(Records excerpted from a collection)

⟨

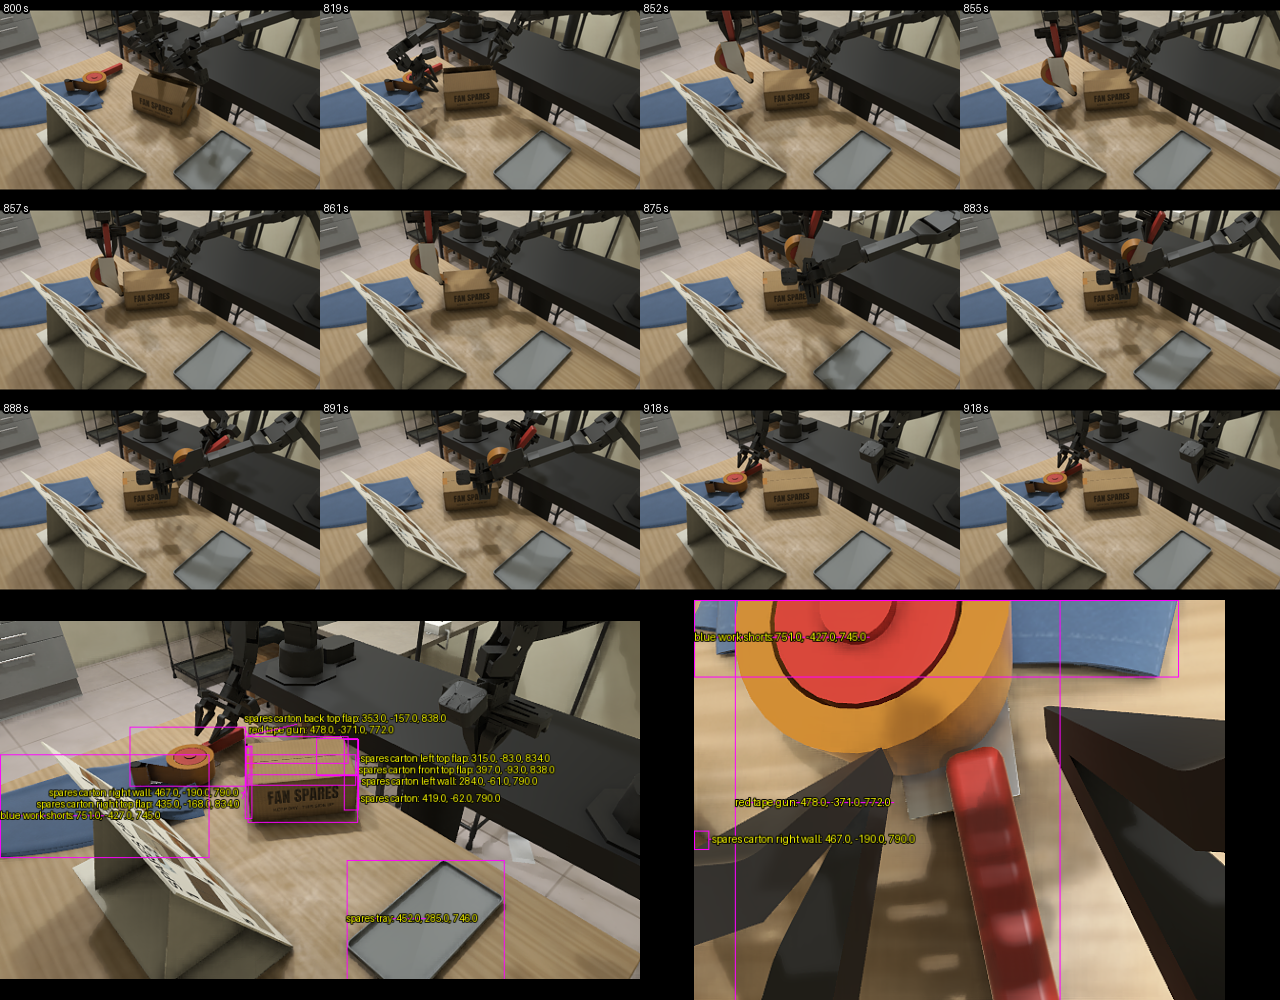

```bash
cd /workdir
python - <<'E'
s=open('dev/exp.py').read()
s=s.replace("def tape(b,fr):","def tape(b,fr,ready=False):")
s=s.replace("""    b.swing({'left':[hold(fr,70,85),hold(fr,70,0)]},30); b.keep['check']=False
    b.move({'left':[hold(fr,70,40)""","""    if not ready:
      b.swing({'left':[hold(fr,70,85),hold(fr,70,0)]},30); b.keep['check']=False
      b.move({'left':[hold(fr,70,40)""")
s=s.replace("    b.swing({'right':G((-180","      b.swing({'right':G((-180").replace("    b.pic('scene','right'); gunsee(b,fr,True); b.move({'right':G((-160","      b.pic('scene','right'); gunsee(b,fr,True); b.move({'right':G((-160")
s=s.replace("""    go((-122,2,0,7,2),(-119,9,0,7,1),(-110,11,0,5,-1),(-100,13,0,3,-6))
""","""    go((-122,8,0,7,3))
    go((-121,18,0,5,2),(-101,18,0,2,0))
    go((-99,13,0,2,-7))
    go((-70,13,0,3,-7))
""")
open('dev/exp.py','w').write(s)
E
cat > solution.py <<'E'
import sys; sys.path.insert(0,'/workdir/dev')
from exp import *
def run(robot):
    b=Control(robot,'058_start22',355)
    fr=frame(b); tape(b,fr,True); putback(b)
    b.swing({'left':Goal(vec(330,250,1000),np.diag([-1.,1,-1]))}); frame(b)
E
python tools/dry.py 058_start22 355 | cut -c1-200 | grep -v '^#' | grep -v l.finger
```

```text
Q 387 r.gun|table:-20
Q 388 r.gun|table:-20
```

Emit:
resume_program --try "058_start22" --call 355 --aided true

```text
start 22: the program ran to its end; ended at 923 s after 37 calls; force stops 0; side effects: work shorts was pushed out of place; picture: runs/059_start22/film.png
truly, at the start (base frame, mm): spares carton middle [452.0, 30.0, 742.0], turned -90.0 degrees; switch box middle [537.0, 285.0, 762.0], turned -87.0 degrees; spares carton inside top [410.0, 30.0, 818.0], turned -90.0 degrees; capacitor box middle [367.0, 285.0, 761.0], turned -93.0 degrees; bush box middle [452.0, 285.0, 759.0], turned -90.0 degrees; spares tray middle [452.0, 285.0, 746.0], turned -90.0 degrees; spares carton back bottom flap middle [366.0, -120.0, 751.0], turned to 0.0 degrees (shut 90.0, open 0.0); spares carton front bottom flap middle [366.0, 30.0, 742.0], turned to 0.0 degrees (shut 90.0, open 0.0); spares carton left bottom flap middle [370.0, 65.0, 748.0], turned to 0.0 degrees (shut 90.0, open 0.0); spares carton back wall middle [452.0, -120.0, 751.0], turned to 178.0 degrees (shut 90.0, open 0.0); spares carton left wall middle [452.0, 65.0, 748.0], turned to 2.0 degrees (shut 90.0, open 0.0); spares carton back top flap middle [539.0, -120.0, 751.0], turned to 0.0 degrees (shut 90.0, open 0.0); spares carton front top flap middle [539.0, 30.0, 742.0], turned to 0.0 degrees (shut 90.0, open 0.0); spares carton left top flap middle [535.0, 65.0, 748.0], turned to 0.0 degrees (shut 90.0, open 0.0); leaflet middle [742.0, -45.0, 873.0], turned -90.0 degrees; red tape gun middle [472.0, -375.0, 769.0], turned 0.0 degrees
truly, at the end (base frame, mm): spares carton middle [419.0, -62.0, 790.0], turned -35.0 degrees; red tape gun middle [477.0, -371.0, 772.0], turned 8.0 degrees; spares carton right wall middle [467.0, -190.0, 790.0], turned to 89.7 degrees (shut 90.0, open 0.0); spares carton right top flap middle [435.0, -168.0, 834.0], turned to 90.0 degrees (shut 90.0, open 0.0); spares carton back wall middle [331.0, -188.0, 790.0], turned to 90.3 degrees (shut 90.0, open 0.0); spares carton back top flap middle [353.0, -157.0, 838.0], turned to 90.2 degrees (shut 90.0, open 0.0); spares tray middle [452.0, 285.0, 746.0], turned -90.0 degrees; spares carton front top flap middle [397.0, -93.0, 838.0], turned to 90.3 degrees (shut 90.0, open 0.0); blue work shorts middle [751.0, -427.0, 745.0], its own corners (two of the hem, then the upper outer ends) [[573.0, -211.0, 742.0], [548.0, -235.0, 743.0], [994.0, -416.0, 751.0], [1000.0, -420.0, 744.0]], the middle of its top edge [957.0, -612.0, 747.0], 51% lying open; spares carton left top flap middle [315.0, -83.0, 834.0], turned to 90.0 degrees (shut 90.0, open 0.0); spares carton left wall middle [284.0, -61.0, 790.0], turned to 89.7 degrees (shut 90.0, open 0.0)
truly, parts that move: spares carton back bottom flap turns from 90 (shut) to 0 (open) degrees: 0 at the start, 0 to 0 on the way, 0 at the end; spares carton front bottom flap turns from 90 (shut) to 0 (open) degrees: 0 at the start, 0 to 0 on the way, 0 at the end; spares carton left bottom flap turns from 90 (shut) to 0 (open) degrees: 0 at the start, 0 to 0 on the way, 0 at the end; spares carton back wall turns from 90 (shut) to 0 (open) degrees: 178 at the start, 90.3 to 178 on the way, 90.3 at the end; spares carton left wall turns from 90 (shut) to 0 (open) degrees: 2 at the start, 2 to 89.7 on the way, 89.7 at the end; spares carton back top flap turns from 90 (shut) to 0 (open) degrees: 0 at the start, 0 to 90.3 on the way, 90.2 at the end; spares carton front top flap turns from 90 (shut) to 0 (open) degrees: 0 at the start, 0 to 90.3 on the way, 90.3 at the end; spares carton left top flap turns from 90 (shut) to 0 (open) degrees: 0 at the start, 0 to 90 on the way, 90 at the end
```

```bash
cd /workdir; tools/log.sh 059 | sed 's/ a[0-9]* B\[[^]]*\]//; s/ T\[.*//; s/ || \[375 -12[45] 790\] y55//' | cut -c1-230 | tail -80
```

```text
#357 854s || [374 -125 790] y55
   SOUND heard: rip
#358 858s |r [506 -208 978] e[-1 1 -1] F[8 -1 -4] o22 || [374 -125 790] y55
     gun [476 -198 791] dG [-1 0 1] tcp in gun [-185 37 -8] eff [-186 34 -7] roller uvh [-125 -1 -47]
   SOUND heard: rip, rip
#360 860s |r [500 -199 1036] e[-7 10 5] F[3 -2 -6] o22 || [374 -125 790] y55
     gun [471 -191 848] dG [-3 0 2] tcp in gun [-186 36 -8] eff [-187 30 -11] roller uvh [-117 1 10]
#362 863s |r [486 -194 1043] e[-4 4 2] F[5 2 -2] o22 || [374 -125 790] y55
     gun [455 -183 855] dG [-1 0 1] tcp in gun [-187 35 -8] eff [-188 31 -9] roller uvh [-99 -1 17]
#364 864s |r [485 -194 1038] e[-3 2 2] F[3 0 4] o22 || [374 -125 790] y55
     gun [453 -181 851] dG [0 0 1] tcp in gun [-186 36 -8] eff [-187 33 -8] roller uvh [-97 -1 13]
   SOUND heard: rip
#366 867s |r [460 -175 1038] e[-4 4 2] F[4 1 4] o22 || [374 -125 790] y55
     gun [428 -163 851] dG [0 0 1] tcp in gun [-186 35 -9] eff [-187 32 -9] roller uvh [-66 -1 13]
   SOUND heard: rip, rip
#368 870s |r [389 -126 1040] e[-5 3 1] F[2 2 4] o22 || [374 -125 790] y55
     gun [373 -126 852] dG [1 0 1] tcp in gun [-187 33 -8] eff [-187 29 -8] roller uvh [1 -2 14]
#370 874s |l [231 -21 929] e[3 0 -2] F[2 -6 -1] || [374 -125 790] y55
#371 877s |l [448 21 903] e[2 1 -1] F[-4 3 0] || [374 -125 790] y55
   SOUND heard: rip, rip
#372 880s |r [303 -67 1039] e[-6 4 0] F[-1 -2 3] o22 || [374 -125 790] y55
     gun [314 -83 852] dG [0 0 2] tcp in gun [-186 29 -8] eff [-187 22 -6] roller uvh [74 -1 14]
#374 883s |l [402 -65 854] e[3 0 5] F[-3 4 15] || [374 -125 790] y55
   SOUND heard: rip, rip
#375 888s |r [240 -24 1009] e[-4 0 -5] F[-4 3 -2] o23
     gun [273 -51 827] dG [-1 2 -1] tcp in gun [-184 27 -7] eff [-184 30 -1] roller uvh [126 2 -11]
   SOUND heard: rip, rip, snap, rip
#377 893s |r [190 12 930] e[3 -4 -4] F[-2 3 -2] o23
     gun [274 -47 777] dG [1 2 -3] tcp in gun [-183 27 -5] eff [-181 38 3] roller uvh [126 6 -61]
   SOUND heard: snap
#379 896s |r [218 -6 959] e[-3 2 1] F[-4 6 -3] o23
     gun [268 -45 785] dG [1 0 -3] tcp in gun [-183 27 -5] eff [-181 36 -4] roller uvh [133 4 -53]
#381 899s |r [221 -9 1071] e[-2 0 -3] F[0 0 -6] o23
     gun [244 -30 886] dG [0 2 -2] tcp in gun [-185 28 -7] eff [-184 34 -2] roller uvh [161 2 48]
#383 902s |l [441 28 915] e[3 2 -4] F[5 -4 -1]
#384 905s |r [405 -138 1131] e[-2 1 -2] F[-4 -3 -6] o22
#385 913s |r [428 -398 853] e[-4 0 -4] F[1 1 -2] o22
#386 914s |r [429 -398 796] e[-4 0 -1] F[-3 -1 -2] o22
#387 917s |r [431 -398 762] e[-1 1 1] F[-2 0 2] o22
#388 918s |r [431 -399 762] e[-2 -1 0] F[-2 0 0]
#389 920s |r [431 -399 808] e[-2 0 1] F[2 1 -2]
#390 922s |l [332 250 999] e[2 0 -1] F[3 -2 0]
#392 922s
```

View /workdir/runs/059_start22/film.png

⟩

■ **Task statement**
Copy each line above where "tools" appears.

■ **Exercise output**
python tools/dry.py 058_start22 355 | cut -c1-200 | grep -v '^#' | grep -v l.finger
cd /workdir; tools/log.sh 059 | sed 's/ a[0-9]* B\[[^]]*\]//; s/ T\[.*//; s/ || \[375 -12[45] 790\] y55//' | cut -c1-230 | tail -80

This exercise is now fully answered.